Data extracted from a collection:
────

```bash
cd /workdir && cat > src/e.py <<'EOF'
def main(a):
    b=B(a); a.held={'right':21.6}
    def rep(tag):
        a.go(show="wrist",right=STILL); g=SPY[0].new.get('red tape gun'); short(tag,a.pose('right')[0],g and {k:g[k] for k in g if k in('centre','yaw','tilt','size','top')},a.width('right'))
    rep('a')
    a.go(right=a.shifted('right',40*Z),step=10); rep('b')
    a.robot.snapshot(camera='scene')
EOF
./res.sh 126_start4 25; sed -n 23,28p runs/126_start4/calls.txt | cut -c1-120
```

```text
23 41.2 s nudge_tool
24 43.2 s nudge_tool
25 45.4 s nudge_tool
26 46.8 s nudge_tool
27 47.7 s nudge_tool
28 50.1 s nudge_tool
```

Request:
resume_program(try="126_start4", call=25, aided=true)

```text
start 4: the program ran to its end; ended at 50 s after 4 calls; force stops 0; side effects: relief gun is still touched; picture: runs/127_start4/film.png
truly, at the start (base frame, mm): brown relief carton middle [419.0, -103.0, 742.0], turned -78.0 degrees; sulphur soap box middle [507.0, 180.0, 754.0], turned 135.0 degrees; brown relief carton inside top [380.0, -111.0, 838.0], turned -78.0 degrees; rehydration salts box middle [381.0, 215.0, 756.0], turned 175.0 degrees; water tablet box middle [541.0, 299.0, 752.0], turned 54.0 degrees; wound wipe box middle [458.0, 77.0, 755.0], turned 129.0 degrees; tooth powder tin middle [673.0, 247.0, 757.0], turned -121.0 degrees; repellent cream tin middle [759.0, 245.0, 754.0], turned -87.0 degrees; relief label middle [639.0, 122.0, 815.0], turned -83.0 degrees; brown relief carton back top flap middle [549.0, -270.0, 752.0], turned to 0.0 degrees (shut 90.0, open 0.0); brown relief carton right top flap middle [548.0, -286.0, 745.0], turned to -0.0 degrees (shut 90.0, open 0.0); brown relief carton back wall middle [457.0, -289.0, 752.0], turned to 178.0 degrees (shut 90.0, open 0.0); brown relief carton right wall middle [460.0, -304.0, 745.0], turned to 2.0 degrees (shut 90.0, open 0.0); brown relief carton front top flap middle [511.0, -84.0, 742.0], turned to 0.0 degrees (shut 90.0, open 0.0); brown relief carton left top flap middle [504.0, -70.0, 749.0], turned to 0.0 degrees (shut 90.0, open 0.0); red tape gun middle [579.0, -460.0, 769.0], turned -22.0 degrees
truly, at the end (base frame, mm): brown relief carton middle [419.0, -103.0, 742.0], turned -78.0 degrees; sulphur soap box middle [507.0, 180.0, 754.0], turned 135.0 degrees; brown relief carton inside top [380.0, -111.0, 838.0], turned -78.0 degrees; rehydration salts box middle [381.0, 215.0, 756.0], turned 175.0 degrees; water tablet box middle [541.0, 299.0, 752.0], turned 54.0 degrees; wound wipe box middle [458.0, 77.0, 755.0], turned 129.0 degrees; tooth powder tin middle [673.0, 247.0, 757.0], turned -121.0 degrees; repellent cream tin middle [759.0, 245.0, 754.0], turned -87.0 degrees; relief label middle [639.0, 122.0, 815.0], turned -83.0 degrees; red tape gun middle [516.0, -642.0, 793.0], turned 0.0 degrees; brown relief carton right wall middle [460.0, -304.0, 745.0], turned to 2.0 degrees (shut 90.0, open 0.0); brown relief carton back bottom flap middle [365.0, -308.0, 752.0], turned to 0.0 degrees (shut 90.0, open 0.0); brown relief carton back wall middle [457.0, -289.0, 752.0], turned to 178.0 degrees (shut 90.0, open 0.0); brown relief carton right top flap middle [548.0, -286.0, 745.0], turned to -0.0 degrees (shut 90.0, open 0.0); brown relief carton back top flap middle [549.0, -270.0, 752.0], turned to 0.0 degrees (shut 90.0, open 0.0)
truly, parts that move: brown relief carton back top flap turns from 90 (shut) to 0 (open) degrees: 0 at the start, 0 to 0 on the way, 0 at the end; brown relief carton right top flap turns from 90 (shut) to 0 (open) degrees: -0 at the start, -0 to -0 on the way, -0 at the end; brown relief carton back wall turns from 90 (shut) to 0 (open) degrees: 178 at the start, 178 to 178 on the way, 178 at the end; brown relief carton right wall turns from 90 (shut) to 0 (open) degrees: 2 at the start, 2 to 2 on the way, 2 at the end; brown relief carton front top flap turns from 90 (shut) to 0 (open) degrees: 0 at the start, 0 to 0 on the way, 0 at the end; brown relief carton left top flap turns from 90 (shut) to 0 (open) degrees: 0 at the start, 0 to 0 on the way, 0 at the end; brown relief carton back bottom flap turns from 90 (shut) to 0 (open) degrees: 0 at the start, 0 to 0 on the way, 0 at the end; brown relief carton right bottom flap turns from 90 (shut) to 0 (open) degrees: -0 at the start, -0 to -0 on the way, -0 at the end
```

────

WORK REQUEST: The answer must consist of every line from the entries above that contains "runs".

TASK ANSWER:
./res.sh 126_start4 25; sed -n 23,28p runs/126_start4/calls.txt | cut -c1-120
start 4: the program ran to its end; ended at 50 s after 4 calls; force stops 0; side effects: relief gun is still touched; picture: runs/127_start4/film.png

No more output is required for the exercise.